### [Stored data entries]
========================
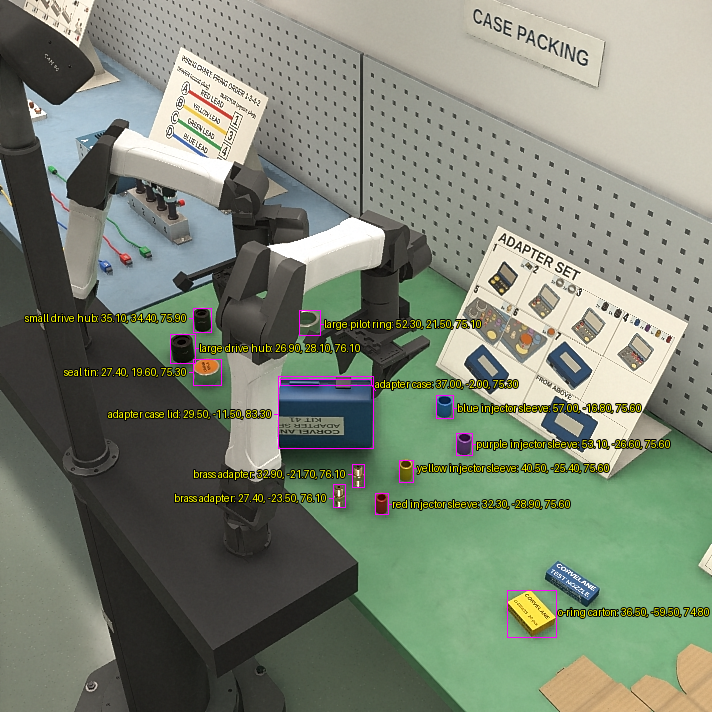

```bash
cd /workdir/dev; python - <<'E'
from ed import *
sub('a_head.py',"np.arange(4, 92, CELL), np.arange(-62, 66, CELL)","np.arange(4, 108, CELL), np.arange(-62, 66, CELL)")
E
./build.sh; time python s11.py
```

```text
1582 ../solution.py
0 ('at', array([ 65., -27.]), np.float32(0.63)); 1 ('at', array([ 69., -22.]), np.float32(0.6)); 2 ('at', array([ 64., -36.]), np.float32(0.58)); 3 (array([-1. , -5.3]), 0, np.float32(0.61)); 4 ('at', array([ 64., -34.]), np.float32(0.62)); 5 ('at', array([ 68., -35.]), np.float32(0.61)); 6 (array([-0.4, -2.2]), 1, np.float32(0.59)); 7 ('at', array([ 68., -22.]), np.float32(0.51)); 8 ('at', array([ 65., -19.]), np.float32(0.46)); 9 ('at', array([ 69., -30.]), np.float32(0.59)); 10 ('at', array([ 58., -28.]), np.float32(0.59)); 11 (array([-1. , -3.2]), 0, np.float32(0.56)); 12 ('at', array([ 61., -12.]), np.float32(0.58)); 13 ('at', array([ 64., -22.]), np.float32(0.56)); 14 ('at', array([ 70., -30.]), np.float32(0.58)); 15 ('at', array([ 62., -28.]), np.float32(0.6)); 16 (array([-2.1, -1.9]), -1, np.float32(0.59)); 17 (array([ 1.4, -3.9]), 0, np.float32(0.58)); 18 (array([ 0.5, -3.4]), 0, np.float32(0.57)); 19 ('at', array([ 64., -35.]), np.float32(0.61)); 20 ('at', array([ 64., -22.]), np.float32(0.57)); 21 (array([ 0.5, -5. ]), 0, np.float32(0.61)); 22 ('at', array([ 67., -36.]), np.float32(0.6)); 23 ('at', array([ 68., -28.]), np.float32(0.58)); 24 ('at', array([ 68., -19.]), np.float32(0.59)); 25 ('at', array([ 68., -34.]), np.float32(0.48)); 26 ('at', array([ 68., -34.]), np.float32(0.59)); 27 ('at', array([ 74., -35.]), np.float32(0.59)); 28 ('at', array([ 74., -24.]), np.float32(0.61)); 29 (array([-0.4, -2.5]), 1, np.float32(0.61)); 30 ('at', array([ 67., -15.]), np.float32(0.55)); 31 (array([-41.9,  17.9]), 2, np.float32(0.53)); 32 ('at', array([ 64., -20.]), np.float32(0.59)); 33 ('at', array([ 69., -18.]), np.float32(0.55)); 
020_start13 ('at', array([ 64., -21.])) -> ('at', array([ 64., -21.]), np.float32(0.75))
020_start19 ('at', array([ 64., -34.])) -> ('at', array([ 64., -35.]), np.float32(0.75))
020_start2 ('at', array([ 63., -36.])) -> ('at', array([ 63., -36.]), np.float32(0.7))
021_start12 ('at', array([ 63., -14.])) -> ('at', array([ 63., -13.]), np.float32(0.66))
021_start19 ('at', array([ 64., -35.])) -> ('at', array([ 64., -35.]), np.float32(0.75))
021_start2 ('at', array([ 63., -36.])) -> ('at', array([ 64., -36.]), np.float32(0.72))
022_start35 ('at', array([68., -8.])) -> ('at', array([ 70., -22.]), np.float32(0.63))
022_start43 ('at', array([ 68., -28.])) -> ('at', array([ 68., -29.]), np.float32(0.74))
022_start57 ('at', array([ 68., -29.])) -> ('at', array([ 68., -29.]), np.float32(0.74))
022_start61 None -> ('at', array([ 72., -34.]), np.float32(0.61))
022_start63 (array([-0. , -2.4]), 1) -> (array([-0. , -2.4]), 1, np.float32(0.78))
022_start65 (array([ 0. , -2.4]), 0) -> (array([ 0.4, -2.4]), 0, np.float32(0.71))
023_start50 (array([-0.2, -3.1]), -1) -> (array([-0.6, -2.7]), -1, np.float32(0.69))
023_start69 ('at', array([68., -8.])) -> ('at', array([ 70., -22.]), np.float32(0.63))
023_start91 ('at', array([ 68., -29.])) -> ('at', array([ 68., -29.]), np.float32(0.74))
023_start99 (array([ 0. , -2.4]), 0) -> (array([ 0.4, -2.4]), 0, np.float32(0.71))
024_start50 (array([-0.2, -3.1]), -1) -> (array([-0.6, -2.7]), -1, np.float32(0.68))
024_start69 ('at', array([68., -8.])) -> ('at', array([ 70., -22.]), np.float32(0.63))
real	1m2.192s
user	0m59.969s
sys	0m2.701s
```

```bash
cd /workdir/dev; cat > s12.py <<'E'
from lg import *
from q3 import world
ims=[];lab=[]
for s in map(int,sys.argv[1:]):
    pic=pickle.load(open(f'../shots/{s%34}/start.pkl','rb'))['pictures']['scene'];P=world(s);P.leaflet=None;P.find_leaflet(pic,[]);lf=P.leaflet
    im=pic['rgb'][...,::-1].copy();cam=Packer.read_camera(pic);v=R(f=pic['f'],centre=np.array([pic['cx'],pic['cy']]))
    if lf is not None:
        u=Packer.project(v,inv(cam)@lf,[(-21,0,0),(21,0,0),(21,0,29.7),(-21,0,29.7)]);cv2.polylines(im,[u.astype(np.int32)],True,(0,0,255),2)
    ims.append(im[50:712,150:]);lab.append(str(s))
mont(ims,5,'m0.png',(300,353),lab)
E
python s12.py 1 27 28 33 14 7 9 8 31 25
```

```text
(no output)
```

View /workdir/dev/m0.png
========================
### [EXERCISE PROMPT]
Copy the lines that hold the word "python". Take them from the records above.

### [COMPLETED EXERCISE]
cd /workdir/dev; python - <<'E'
./build.sh; time python s11.py
python s12.py 1 27 28 33 14 7 9 8 31 25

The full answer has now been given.